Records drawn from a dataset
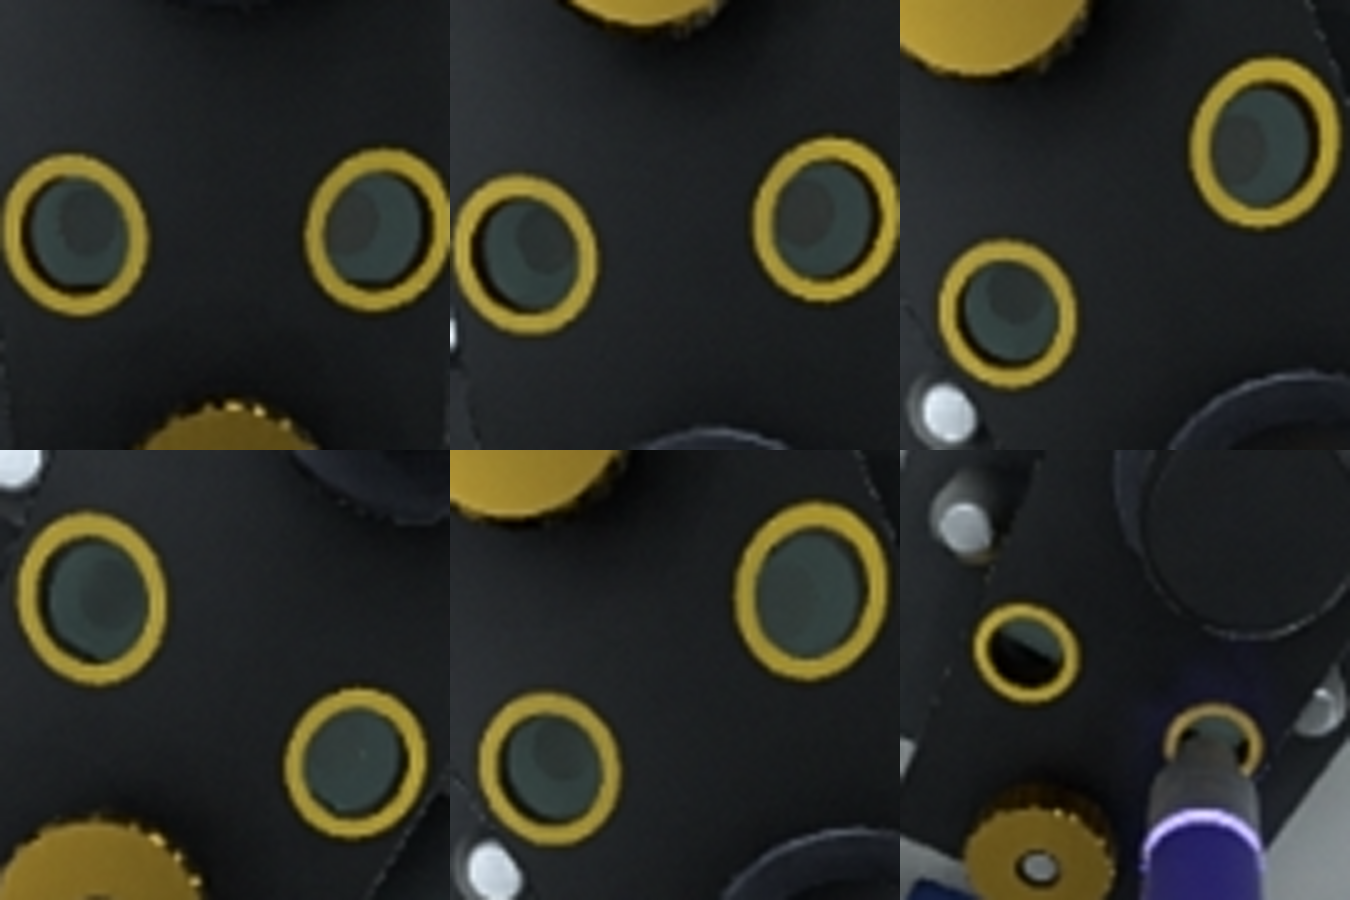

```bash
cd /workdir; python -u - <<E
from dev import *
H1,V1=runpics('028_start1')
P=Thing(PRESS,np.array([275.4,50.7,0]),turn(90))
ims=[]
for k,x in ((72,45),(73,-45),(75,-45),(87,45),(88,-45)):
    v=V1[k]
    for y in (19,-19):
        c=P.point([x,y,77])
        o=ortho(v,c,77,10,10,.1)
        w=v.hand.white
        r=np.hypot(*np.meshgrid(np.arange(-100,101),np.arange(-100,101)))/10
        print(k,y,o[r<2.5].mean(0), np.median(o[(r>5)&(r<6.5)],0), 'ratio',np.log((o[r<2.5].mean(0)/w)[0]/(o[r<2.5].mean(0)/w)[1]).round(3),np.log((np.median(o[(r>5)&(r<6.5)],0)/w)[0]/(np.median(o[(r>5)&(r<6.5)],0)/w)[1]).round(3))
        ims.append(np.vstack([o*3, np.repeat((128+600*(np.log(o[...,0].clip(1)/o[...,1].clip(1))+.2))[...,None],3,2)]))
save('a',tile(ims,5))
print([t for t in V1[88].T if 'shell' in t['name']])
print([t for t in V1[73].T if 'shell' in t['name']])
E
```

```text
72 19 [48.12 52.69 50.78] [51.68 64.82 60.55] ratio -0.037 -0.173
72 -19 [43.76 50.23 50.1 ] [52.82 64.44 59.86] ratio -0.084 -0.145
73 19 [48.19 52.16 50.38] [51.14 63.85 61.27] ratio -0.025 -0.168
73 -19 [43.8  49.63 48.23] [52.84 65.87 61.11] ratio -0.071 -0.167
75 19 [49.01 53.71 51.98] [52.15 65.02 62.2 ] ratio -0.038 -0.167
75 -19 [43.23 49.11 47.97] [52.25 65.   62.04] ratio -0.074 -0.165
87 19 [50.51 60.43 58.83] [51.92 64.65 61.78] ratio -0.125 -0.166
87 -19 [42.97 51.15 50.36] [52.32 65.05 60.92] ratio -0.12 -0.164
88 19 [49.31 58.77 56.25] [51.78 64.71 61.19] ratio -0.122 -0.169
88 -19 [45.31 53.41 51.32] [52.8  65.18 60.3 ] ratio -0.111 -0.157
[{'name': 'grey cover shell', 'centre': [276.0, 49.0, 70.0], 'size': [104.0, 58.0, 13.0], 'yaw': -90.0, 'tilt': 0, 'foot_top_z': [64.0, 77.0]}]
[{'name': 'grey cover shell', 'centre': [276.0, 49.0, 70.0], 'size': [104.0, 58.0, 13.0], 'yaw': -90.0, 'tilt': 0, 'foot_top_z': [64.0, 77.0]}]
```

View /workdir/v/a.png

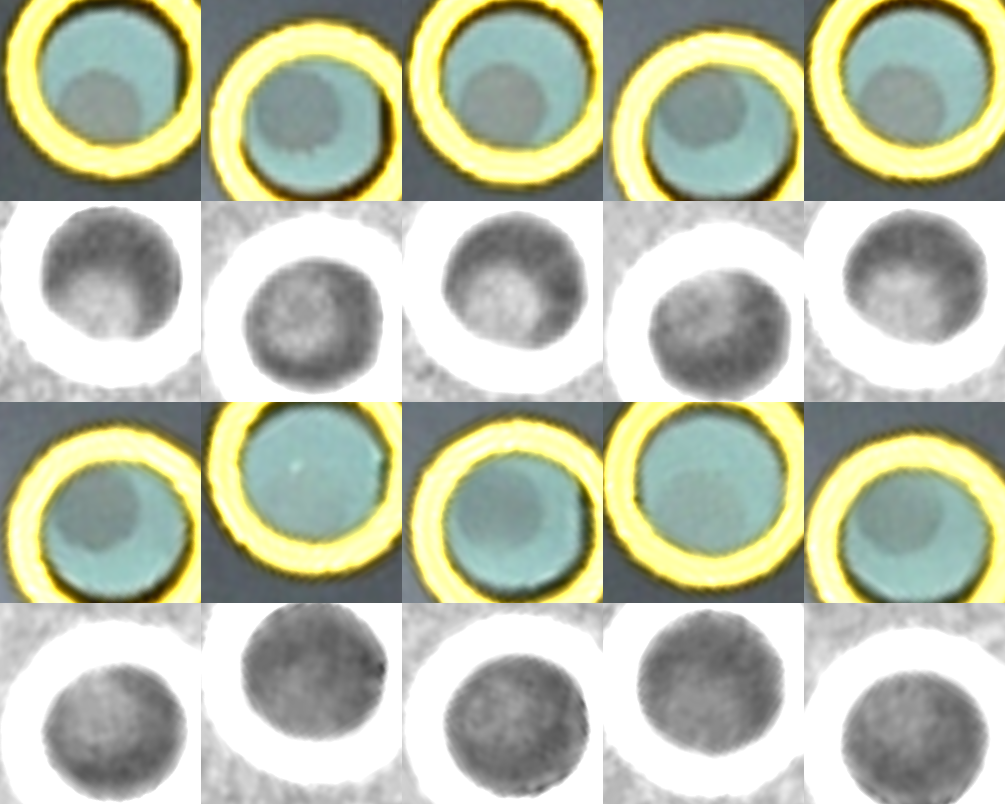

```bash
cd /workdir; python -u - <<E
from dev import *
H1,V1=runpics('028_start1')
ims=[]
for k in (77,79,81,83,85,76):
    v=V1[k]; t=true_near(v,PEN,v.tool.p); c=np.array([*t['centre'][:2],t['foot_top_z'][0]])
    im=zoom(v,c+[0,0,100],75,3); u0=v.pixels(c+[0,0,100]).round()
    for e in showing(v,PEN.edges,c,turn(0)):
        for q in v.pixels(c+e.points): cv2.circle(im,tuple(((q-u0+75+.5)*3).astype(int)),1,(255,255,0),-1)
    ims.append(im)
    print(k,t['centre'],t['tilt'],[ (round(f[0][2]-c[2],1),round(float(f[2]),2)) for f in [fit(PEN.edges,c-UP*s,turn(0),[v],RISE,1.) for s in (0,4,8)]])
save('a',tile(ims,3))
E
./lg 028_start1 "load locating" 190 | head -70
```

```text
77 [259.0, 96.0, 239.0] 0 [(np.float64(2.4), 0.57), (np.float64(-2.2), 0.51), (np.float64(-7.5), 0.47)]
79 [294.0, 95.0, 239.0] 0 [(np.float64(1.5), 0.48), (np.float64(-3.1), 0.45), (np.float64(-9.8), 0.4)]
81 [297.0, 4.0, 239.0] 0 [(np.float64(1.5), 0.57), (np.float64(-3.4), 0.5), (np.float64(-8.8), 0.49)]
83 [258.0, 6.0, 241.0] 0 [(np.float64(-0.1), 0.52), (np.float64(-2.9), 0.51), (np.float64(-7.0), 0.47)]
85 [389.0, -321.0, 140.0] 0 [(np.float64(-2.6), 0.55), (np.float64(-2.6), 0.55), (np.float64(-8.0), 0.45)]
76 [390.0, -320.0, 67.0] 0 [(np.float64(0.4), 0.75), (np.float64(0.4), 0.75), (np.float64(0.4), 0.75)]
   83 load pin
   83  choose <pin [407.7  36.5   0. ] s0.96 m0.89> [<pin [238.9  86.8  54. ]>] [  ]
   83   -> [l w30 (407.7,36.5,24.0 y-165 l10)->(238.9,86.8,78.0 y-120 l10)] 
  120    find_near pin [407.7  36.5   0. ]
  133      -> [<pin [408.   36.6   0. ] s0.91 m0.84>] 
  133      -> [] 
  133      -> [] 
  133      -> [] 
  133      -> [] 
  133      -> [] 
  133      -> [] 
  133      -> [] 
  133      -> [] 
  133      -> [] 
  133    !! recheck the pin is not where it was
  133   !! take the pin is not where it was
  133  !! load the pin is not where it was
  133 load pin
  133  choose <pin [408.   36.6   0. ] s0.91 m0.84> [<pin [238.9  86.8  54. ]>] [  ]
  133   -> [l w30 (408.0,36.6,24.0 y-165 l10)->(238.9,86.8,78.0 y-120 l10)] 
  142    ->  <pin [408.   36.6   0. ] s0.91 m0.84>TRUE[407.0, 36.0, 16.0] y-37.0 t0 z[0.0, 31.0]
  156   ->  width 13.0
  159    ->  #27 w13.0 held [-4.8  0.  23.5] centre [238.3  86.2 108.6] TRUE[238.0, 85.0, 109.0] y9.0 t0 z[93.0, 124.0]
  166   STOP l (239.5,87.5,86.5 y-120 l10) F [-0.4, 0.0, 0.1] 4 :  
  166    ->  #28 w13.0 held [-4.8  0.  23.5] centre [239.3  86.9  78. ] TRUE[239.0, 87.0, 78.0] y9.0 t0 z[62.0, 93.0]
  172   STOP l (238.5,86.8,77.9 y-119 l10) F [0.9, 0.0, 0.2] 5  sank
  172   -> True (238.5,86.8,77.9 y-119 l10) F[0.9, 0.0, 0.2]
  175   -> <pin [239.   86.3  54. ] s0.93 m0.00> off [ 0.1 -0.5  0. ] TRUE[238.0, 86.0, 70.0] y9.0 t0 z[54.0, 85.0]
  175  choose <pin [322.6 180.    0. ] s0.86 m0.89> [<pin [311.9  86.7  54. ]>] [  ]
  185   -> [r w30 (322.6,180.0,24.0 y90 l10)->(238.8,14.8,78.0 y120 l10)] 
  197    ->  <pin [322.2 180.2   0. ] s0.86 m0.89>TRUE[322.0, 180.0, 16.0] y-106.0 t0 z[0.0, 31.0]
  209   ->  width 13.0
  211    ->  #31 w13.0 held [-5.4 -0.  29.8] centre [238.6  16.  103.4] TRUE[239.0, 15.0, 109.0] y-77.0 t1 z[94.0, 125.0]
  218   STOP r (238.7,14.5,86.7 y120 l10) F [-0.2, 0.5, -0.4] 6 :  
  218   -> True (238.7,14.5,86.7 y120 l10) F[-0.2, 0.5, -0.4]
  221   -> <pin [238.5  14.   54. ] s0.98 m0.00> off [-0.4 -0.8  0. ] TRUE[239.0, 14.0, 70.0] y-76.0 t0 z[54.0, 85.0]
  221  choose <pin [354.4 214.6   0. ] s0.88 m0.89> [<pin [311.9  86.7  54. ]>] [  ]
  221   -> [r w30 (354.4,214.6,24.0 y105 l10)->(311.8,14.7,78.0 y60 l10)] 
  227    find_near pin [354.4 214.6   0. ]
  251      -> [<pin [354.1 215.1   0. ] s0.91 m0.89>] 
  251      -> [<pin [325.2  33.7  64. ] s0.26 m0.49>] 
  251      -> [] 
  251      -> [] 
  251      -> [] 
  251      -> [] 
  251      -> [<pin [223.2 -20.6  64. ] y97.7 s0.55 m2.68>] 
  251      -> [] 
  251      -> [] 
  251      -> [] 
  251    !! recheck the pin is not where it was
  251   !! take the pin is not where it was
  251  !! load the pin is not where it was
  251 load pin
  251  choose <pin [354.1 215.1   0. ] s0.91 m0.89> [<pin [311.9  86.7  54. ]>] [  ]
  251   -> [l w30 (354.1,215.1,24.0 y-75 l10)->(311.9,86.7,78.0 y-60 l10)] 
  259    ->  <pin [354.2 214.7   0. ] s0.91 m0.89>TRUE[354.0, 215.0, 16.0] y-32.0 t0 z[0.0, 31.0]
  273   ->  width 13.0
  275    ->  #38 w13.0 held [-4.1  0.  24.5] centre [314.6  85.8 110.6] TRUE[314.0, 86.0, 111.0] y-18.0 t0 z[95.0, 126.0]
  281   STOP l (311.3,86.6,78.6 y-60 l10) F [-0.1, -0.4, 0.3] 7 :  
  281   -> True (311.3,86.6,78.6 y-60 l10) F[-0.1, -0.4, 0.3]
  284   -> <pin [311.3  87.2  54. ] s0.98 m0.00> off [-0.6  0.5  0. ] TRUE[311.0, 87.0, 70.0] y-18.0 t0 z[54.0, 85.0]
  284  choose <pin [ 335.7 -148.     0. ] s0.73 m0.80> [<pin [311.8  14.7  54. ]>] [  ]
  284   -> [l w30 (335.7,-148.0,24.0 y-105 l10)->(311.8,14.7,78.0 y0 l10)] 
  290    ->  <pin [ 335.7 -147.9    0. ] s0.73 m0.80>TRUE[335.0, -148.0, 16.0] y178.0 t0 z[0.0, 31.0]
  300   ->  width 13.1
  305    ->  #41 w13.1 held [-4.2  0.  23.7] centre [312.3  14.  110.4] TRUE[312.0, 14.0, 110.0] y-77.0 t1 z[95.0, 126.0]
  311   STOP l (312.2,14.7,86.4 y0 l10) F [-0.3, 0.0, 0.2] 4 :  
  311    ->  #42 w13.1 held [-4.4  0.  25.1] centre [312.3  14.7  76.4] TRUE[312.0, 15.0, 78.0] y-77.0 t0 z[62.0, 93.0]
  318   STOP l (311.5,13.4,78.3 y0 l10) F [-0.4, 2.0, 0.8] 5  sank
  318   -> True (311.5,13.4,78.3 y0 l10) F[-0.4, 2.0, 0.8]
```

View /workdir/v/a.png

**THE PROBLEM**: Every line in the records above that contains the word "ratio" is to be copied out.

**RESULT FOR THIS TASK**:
        print(k,y,o[r<2.5].mean(0), np.median(o[(r>5)&(r<6.5)],0), 'ratio',np.log((o[r<2.5].mean(0)/w)[0]/(o[r<2.5].mean(0)/w)[1]).round(3),np.log((np.median(o[(r>5)&(r<6.5)],0)/w)[0]/(np.median(o[(r>5)&(r<6.5)],0)/w)[1]).round(3))
72 19 [48.12 52.69 50.78] [51.68 64.82 60.55] ratio -0.037 -0.173
72 -19 [43.76 50.23 50.1 ] [52.82 64.44 59.86] ratio -0.084 -0.145
73 19 [48.19 52.16 50.38] [51.14 63.85 61.27] ratio -0.025 -0.168
73 -19 [43.8  49.63 48.23] [52.84 65.87 61.11] ratio -0.071 -0.167
75 19 [49.01 53.71 51.98] [52.15 65.02 62.2 ] ratio -0.038 -0.167
75 -19 [43.23 49.11 47.97] [52.25 65.   62.04] ratio -0.074 -0.165
87 19 [50.51 60.43 58.83] [51.92 64.65 61.78] ratio -0.125 -0.166
87 -19 [42.97 51.15 50.36] [52.32 65.05 60.92] ratio -0.12 -0.164
88 19 [49.31 58.77 56.25] [51.78 64.71 61.19] ratio -0.122 -0.169
88 -19 [45.31 53.41 51.32] [52.8  65.18 60.3 ] ratio -0.111 -0.157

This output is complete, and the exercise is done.